Scientists announced Wednesday they have restored blood flow and cell function throughout the bodies of pigs that were dead for an hour, in a breakthrough experts say could mean we need to update the definition of death itself.

Text size:

The discovery raised hopes for a range of future medical uses in humans, the most immediate being that it could help organs last longer, potentially saving the lives of thousands of people worldwide in need of transplants.

However it could also spur debate about the ethics of such procedures -- particularly after some of the ostensibly dead pigs startled the scientists by making sudden head movements during the experiment.

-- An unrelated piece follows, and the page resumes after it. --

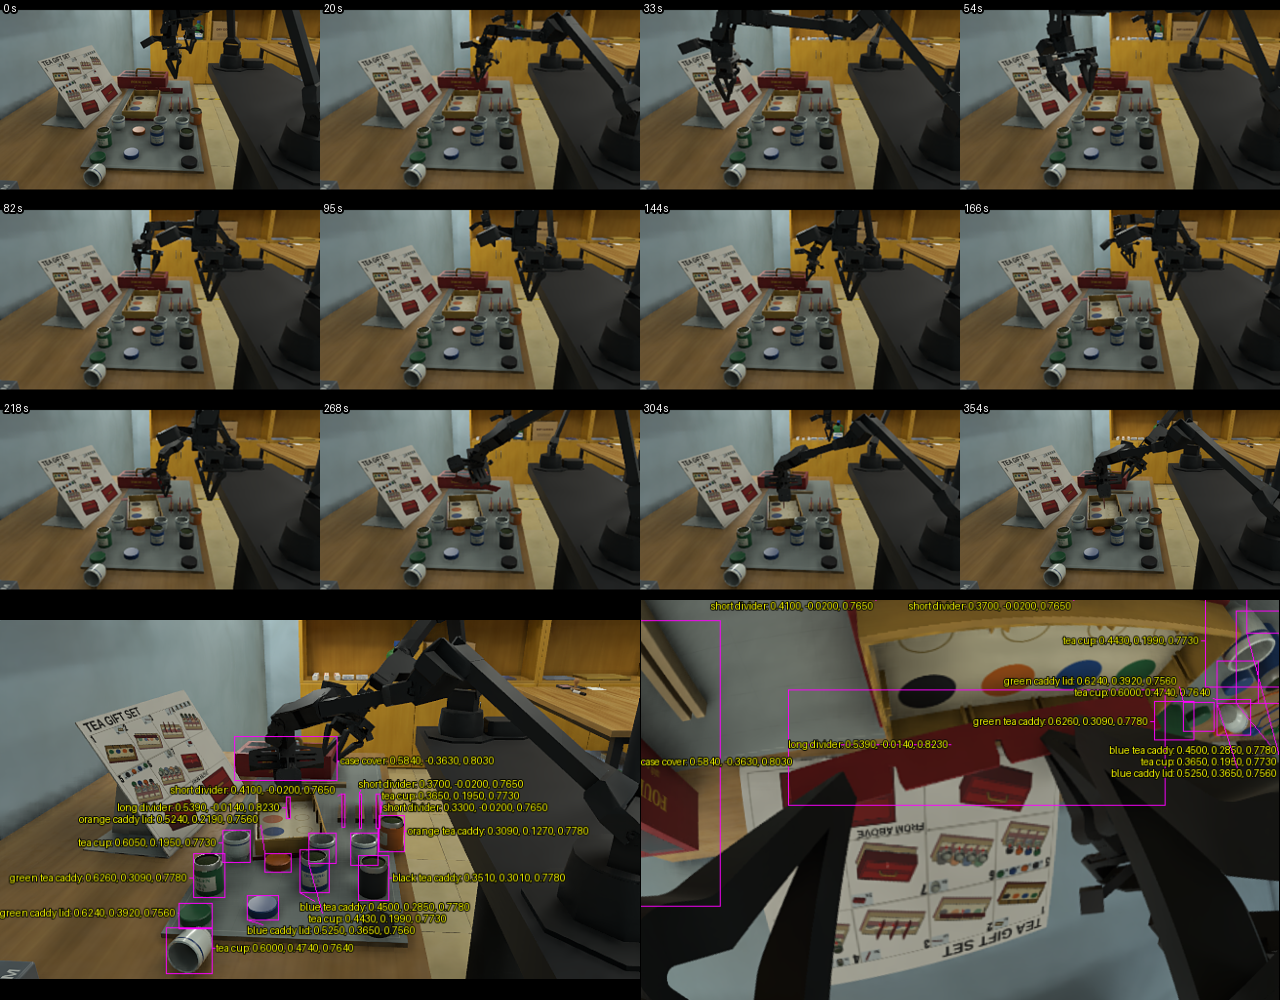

The US-based team stunned the scientific community in 2019 by managing to restore cell function in the brains of pigs hours after they had been decapitated.

For the latest research, published in the journal Nature, the team sought to expand this technique to the entire body.

They induced a heart attack in the anaesthetised pigs, which stopped blood flowing through the bodies.

This deprives the body's cells of oxygen -- and without oxygen, cells in mammals die.

The pigs then sat dead for an hour.

- 'Demise of cells can be halted' -

The scientists then pumped the bodies with a liquid containing the pigs' own blood, as well as a synthetic form of haemoglobin -- the protein that carries oxygen in red blood cells -- and drugs that protect cells and prevent blood clots.

Blood started circulating again and many cells began functioning including in vital organs such as the heart, liver and kidney, for the next six hours of the experiment.

"These cells were functioning hours after they should not have been -- what this tells us is that the demise of cells can be halted," Nenad Sestan, the study's senior author and a researcher at Yale University, told journalists.

Co-lead author David Andrijevic, also from Yale, told AFP the team hopes the technique, called OrganEx, "can be used to salvage organs".

OrganEx could also make new forms of surgery possible as it creates "more medical wiggle room in cases with no circulation to fix things," said Anders Sandberg of Oxford University's Future of Humanity Institute.

The technique could potentially also be used to resuscitate people. However this could increase the risk of bringing back patients to a point where they are unable to live without life support -- trapped on what is called the "bridge to nowhere," Brendan Parent, a bioethicist at the NYU Grossman School of Medicine, said in a linked comment in Nature.

- Could death be treatable? -

Sam Parnia of the NYU Grossman School of Medicine said it was "a truly remarkable and incredibly significant study".

It showed that death was not black and white but rather a "biological process that remains treatable and reversible for hours after it has occurred", he said.

Benjamin Curtis, a philosopher focused on ethics at the UK's Nottingham Trent University, said the definition of death may need updating because it hinges on the concept of irreversibility.

"This research shows that many processes that we thought were irreversible are not in fact irreversible, and so on the current medical definition of death a person may not be truly dead until hours after their bodily functions have stopped," he told AFP.

"Indeed, there may be bodies lying in morgues right now that haven't yet 'died', if we take the current definition as valid."

During the experiment, pretty much all of the OrganEx pigs made powerful movements with their head and neck, said Stephen Latham, a Yale ethicist and study co-author.

"It was quite startling for the people in the room," he told journalists.

He emphasised that while it was not known what caused the movement, at no point was any electrical activity recorded in the pigs' brains, showing that they never regained consciousness after death.

While there was a "little burst" on the EEG machine measuring brain activity at the time of the movement, Latham said that was probably caused by the shifting of the head affecting the recording.

However Curtis said the movement was a "major concern" because recent neuroscience research has suggested that "conscious experience can continue even when electrical activity in the brain cannot be measured".

"So it is possible that this technique did in fact cause the subject pigs to suffer, and would cause human beings to suffer were it to be used on them," he added, calling for more research.